SEO can be complicated, but understanding these essential truths about SEO will go a long way to helping you to maximize your website for search.
#1: You Can’t Trick the Algorithm, Google is Smarter than you
Search Engine Optimization is a collection of strategies designed to help you to rank higher in searches. SEO strategies are usually divided into two categories; White hat, or good strategies which can take a long time and are based on understanding how people search, and Black hat, or strategies which attempt to trick or manipulate search engines. Black Hat strategies, in addition to being shady and dubious, also DON’T WORK. If an idea seems sneaky, or too good to be true, or in any way dishonest, then don’t bother. Such strategies include: hiding superflous keywords in white text (so they aren’t visible to the naked eye), link farms, link exchanges, anything that you don’t earn by providing a quality product or content.

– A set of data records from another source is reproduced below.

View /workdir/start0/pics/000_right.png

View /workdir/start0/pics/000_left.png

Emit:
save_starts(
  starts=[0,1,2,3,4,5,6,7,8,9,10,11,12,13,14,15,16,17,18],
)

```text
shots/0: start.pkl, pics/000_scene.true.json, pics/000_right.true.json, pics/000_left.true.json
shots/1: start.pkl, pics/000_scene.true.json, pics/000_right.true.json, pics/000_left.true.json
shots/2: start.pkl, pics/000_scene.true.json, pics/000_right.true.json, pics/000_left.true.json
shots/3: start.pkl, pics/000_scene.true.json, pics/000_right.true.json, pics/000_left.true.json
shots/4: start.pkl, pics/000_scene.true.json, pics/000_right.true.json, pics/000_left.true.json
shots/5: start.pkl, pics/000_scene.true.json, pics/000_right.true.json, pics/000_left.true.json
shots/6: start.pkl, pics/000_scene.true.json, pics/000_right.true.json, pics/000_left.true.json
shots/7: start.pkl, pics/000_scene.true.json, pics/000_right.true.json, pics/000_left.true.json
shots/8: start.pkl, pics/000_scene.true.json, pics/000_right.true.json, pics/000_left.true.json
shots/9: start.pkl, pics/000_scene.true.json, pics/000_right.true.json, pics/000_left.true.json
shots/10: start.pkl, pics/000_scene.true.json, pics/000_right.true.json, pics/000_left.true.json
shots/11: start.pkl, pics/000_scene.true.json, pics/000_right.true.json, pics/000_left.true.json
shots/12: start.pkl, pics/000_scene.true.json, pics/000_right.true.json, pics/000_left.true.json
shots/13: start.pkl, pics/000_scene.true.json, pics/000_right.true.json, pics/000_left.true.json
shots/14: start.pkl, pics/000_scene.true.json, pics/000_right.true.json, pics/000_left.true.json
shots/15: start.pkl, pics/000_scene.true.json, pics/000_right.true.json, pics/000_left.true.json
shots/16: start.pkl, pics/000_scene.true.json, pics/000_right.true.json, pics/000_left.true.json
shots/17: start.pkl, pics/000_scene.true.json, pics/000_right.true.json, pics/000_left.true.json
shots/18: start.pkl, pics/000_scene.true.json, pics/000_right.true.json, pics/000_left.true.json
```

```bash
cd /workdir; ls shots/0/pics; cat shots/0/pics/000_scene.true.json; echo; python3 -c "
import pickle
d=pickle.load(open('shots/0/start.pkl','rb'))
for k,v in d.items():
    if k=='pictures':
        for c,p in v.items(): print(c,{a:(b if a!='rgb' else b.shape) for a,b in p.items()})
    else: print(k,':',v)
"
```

Not only is Google smart enough not to give you credit for these sneaky tactics, this kind of behavior can actually get you banned on google, which means your website wont show up at all.
#2: Pick Good Keywords
Choosing SEO keywords is all about understanding how people search. Imagine I am someone who wants to find you. What would I enter in a search box if I was looking for you? Imagine a circumstance where I am looking for something, find your website and then become completely ecstatic that I found you… What keywords would I have entered? Understanding how people search is the heart of white hat SEO. Your keywords are the root of that understanding. Using only your keywords, could people understand what your mission is/what your business does? SEO is all about helping people find you, and knowing what they are searching for is the first step for SEO.
#3: On Page Optimization requires a professional web designer
Any tactic worth doing is worth doing right. SEO On page factors are those factors that live on your website which you can control. Things like meta tags, URL structure, site directory navigation, and anchor text. If you don’t know what these things are, you are not alone. These are not simple, do it yourself, concepts to implement in a web page design. There is a reason that people go to school and get degrees in computer science and engineering to be able to build websites. Get a professional to set up your site so that it’s done right, the first time.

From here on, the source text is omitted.